MELBER: Well, absolutely.

ISIKOFF: Those are words he is most likely going to have to eat.

MELBER: He`s a hands-on micromanager and it came to that in Russia. There`s no question. Michael, we`re out of time.

ISIKOFF: Sure.

MELBER: I appreciate you being here, as always. Michael Isikoff.

Now, straight ahead, a crackdown on the leaks coming out of the White House. What does it mean for the freedom of the press?

(COMMERCIAL BREAK)

MELBER: Today, the Trump Justice Department new investigations and policies to crack down on leaks.

(BEGIN VIDEO CLIP)

JEFF SESSIONS, UNITED STATES ATTORNEY GENERAL: This nation must end this culture of leaks. We will investigate and seek to bring criminals to justice. We will not allow rogue anonymous sources with security clearances to sell out our country.

I have this warning for would-be leakers, don do it.

(END VIDEO CLIP)

MELBER: Trump officials have been complaining about all kinds of leaks, ranging from the harmless information reporters have obtained from his own aides to leaks (INAUDIBLE) criminal like classified intel or those private conversations with foreign leaders.

What`s new today is that Jeff Sessions is replacing all that angry rhetoric with numbers and policies. Consider three headlines. One, he says, under Trump, there are now triple the number of leak enquiries compared to the end of Obama`s term, who had held a record.

Two, under Trump, there have been as many criminal leak referrals in six months as the past three years together. So, there are either more leaks or more complaints.

And finally, Sessions says he may create harsher policies to threaten reporters with jail time if they don`t give up their sources. The key word here is subpoena, which is, of course, enforced with jail time.

(BEGIN VIDEO CLIP)

SESSIONS: One of the things we are doing is reviewing policies affecting media subpoenas. We respect the important role that the press plays and will give them respect, but it is not unlimited. They cannot place lives at risk with impunity. We must balance the press` role with protecting our national security.

(END VIDEO CLIP)

MELBER: Sessions didn`t say it explicitly, but he is referring to the current limits on media subpoenas. Now, those rules say you can`t threaten reporters with jail unless the attorney general finds that doing so would stop an imminent death or injury, address a great national security threat or is needed to counter substantial threat to the integrity of the inquiry.

So, the rules already do balance the press and national security. And there`s evidence this does go somewhere darker.

Remember, Jim Comey said before he was fired weeks after Trump entered the White House, Trump privately urged him to put reporters in prison for publishing classified information.

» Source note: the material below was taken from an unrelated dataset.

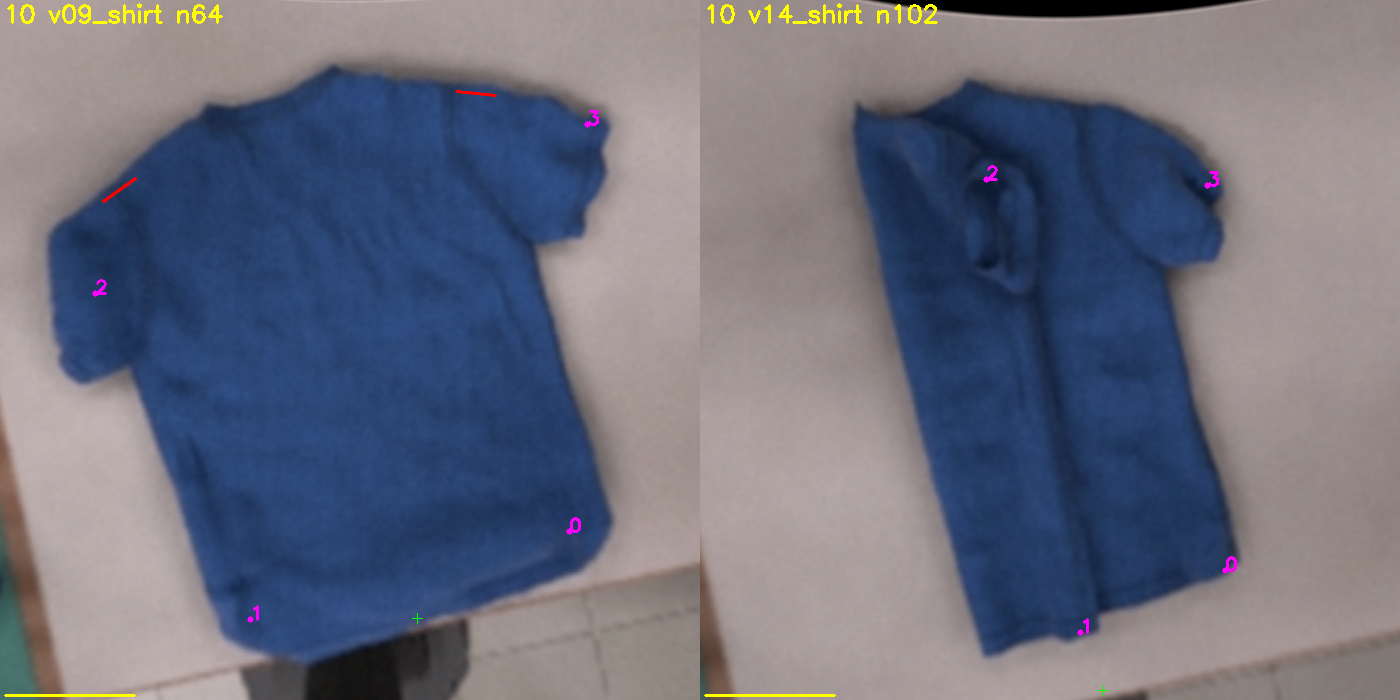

Joining me now on this big story, Jill Abramson, the former top editor for "The New York Times" and former NSA General Counsel Robert Deitz.

Robert, is this the right balance or does it need to be reset, as Jeff Sessions proposes?

ROBERT DEITZ, FORMER NSA GENERAL COUNSEL: Oh, I don`t know. I have to sound somewhat skeptical of the interview today. I view this as pure political theater.

Every administration rails against leaks. Certainly, the -- I was in the Clinton administration, the Bush administration. We complained about leaks. In fact, we had a meeting once with Ms. Abramson, trying to persuade her publication not to publish something.

MELBER: Well, Robert, let me cut in. He`s saying there`s triple the number of investigations. Is that theater? Is that true? Is that a lie?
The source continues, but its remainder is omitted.